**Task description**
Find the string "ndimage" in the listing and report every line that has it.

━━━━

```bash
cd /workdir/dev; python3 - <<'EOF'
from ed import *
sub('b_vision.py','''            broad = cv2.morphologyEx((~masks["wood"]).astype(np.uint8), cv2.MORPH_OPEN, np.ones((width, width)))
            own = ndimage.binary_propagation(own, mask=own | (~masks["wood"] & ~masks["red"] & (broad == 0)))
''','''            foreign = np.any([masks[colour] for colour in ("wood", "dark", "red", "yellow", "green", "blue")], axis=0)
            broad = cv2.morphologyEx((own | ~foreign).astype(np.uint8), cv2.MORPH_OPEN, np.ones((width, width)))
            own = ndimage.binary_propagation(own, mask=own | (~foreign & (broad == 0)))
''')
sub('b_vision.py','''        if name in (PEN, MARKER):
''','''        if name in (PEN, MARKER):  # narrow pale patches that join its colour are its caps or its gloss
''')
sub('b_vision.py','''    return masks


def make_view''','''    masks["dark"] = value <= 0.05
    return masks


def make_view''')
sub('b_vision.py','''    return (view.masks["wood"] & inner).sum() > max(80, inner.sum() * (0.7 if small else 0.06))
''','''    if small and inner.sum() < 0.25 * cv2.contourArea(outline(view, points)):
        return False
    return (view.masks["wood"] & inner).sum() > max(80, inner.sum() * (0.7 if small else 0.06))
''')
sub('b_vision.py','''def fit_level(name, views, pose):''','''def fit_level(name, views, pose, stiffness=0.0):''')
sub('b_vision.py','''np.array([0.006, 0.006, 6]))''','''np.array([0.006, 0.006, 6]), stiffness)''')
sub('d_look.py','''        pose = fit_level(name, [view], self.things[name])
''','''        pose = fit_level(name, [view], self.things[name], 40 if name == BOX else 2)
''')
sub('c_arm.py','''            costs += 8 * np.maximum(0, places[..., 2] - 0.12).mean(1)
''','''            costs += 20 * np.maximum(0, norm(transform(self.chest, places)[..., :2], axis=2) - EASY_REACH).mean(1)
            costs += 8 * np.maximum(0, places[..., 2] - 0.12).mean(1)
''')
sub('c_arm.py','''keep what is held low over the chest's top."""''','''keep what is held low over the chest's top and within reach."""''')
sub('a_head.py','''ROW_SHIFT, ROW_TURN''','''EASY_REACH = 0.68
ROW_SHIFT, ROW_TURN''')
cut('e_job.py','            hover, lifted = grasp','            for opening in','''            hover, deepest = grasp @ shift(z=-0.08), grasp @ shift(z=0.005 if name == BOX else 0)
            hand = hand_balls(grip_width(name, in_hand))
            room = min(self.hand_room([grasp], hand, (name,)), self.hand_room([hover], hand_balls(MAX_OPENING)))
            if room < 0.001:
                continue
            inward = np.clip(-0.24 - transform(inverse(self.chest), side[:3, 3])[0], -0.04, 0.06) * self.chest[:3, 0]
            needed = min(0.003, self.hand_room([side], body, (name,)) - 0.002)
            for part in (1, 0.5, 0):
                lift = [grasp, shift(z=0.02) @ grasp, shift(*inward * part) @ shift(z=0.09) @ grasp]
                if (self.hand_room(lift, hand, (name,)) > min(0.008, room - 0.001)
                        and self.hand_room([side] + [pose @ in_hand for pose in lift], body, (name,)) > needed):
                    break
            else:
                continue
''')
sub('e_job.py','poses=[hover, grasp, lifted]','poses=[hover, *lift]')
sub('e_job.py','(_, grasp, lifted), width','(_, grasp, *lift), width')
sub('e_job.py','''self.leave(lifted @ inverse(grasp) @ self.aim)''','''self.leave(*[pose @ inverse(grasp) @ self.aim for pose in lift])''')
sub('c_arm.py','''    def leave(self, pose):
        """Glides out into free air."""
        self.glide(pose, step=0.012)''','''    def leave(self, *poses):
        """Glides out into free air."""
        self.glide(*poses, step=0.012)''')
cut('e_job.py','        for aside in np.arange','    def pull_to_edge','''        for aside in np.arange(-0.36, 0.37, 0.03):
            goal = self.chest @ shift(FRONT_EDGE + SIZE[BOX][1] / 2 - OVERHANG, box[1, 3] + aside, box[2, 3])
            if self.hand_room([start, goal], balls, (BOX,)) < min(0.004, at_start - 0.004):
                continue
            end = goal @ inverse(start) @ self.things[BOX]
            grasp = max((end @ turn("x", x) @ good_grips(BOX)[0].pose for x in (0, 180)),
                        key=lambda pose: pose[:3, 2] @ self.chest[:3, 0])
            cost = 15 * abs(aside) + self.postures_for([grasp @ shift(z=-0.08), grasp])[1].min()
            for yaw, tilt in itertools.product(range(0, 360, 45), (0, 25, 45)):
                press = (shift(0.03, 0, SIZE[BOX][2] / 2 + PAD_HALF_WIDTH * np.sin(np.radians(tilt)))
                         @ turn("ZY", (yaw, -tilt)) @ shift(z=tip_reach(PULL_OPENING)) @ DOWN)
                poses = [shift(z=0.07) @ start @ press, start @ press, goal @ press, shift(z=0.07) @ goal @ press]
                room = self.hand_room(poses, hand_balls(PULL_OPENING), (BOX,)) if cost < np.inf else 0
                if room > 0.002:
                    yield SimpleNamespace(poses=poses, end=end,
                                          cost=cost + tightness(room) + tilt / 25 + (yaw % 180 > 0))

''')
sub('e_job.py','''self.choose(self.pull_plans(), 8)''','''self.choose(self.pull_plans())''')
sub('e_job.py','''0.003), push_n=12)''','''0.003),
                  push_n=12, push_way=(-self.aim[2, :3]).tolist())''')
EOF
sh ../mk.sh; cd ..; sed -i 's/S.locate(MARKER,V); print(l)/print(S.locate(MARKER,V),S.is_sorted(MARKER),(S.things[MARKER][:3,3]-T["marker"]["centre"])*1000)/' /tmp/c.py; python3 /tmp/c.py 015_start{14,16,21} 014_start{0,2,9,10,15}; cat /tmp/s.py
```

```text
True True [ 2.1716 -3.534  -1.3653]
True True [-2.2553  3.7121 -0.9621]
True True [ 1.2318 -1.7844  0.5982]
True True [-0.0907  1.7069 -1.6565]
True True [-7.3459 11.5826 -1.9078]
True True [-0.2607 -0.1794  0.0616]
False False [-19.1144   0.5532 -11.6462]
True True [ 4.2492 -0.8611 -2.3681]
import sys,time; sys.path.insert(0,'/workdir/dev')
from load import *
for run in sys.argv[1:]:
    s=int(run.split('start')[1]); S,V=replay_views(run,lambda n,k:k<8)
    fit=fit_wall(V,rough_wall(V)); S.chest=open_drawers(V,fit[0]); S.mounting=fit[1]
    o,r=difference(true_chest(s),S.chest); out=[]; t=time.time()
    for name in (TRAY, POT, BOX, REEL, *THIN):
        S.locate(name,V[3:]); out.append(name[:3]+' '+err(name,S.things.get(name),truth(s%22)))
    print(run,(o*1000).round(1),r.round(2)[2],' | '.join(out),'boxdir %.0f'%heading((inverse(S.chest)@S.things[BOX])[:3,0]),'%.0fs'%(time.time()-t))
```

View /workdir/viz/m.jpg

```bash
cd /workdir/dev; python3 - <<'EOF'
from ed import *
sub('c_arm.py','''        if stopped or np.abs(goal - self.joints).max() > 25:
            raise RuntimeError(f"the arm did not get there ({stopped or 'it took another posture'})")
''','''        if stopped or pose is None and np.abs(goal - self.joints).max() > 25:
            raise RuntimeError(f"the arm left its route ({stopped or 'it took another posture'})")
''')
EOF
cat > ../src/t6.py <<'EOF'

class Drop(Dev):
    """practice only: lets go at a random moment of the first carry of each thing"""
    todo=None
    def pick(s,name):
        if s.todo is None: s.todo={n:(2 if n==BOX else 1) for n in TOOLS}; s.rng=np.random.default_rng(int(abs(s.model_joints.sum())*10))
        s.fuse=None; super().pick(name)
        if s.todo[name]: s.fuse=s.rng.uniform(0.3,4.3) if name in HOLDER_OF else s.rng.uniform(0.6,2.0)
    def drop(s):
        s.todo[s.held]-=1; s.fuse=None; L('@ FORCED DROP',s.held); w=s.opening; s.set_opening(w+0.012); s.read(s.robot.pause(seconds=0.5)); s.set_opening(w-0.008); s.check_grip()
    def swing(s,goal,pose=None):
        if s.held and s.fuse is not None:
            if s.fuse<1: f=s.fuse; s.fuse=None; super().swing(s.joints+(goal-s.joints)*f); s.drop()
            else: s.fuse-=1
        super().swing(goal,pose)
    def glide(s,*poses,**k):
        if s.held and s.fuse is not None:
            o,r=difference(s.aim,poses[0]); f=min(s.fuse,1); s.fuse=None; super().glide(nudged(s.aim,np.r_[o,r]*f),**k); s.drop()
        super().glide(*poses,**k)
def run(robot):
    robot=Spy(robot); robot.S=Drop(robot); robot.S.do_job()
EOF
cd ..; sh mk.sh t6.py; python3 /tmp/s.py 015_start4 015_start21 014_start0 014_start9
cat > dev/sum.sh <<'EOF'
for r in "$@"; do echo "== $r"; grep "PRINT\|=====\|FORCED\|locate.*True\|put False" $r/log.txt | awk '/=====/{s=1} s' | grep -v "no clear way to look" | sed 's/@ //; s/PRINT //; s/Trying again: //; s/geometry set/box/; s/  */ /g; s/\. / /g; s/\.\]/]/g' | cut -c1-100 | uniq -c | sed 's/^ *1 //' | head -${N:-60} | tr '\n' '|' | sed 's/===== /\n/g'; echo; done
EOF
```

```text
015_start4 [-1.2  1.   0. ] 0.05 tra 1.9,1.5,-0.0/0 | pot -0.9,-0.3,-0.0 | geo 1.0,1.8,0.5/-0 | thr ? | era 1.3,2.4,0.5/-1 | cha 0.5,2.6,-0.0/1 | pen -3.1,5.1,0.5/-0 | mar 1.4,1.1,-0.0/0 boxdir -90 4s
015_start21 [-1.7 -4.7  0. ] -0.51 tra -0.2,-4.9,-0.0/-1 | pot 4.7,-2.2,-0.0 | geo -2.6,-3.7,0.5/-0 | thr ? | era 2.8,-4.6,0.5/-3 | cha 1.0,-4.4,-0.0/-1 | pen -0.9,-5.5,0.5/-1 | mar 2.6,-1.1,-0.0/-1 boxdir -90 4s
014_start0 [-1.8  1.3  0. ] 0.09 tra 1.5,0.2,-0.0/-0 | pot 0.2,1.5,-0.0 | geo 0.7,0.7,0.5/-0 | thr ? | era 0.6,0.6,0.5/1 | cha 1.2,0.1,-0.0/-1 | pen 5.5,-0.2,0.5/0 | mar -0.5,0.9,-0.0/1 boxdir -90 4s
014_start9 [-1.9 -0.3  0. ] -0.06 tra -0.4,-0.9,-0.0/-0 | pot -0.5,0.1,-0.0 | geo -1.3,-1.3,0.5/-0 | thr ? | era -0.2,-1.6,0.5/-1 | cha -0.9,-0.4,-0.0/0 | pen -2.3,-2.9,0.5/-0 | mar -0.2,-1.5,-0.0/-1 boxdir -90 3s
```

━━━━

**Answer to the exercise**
            own = ndimage.binary_propagation(own, mask=own | (~masks["wood"] & ~masks["red"] & (broad == 0)))
            own = ndimage.binary_propagation(own, mask=own | (~foreign & (broad == 0)))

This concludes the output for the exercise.